Woodridge Seeing Great Glycemic Results from Using Glucommander

OCTOBER 9, 2015

Woodridge Seeing Great Glycemic Results from Using Glucommander

As part of Mountain States’ Corporate Glycemic Initiative, they implemented Glucommander, a computerized insulin dosing software, to get a better handle on patient glucose levels.

Johnson City, TN — Controlling blood sugar levels for patients in our hospitals is a constant challenge, and especially so at Woodridge Hospital.

The Mountain States psychiatric facility invariably has patients who need their blood sugar monitored, but people at Woodridge aren’t in the same clinically controlled environment as patients in most hospitals. They aren’t bed-bound with an IV in their arm, and nobody monitors exactly what, when and how much they eat. Thus, it’s harder to control their blood sugar levels.

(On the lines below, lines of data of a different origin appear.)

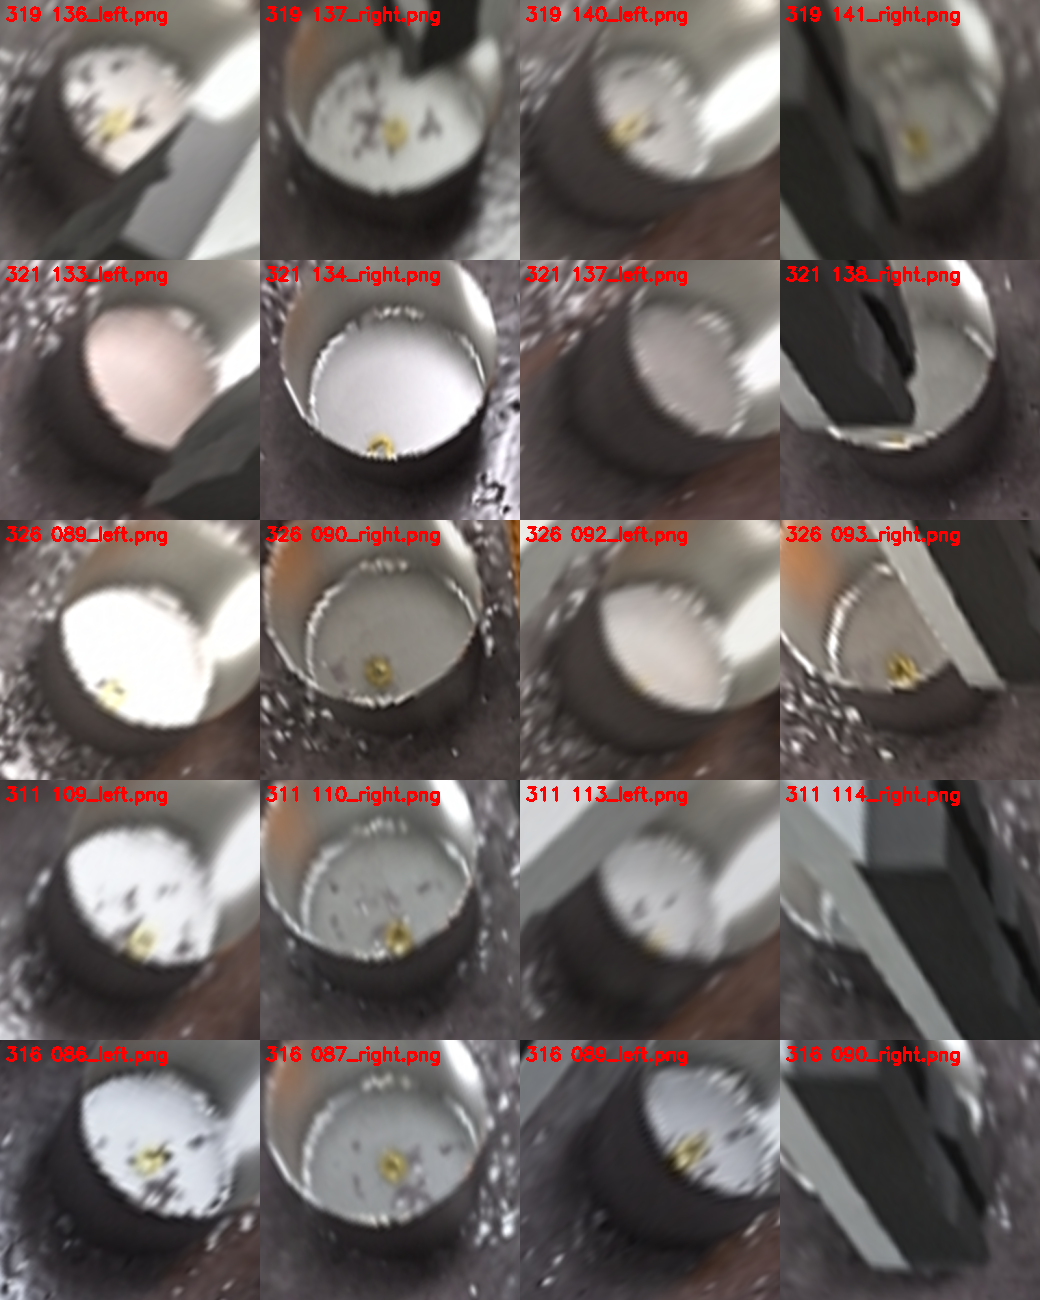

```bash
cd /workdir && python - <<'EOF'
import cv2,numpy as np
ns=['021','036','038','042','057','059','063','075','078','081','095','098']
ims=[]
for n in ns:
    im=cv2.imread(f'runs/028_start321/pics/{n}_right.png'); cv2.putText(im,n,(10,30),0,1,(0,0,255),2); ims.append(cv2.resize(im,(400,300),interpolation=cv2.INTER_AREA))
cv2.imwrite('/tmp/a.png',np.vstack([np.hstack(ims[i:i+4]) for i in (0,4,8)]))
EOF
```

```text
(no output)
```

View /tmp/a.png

Particularly troubling at Woodridge are the episodes of very low blood sugar. Patients must be rushed to the Johnson City Medical Center ER to get stabilized before they can return to Woodridge and resume their regular treatment. It makes a difficult time even more difficult for patients.

How did the Woodridge staff conquer this challenge? As part of Mountain States’ Corporate Glycemic Initiative, they implemented Glucommander, a computerized insulin dosing software, to get a better handle on patient glucose levels.

Mountain States was recognized last year by Glytec, which produces Glucommander, for its dramatic early clinical improvements in units that used this tool. Click here to read more about that. One of the questions was how Glucommander would work in a setting like Woodridge.

It’s been a resounding success. Woodridge leaders are proud of what’s been accomplished since the tool was implemented in April.

Patients hospitalized at Woodridge and treated with Glucommander have shown a 26-percent improvement in glycemic control from a starting glucose of 222 mg/dL to a fasting glucose of 164 mg/dL. Hypoglycemia events are very low at 0.40 percent <70 mg/dL versus the baseline of 2.3 percent before Glucommander implementation.

“The results from using Glucommander are excellent,” said Woodridge’s Dr. Rajesh Kadam. “It is much, much better with this tool.”

The Glucommander is a computer software program that uses a mathematical algorithm to adjust how much insulin a patient needs. When Glucommander was initially released more than a decade ago, the software was only used for continuous intravenous insulin drips, with the nurse taking a glucose reading every hour and inputting the results into Glucommander. The software then used that data to control the insulin drip and thus the patient’s glucoses.

At present, most of the time Glucommander is used for patients on IV insulin drips, but two years ago Glucommander’s software and FDA indications expanded to include use for patients receiving subcutaneous basal bolus insulin therapy, an insulin regimen using both long-acting insulin given once or twice daily along with rapid-acting mealtime insulin given before meals

“This truly has the most potential for our patients and presently is very much underutilized, except at Woodridge,” said Dr. Andrew S. Rhinehart, Program Director and Diabetologist at the Johnston Memorial Diabetes Care Center.

At Woodridge, patients are put on a sliding-scale insulin dosage for the first 24 hours in order to measure how much their body is using, and results from that are input into Glucommander, which does its calculations and takes over from there. The program still must be monitored daily for each patient, but it has worked extremely well.

“What we’ve demonstrated with Glucommander is that we have fewer episodes of hypoglycemia,” said Steve Ingram, pharmacist and clinical specialist at Woodridge. “That’s a big thing for our patients.”

Why was this Glycemic Initiative so successful? Teamwork, education to staff, and leadership are big keys.

Another crucial part? “Physician buy-in,” Rhinehart said. “Just getting people to prescribe and use the tool. It’s so beneficial and safe that we need to get everyone to use it. Woodridge’s experience and outcomes certainly prove that it’s safe and effective.”

Dr. Kadam uses the tool regularly and has been a champion of it at Woodridge.

“The staff have been well-trained and understand all the issues,” he said. “We also have to educate the patients but it can be difficult here to impress upon our patients the importance of diet. They are ambulatory so it is very difficult to get them to specifically adhere to the diet they are prescribed. They have access to drinks and snacks that are stocked in the refrigerator. It is a challenge.

“But using Glucommander has made a big difference for us at Woodridge.”

Nurses, dieticians and other staff members have been dedicated to making Glucommander a success; teamwork has been crucial. It also helped that there was strong direction from leadership, including Rhinehart; Dru Malcolm, Chief Nursing Officer for Woodridge; and the Mountain States Corporate Glycemic Initiative’s sponsors, VP for Quality Tamera Parsons and Executive VP and Chief Medical Officer Dr. Morris Seligman.

“I know the dynamics are different for us at Woodridge compared to other hospitals,” Ingram said. “The challenges are different. But it’s really been a success here.”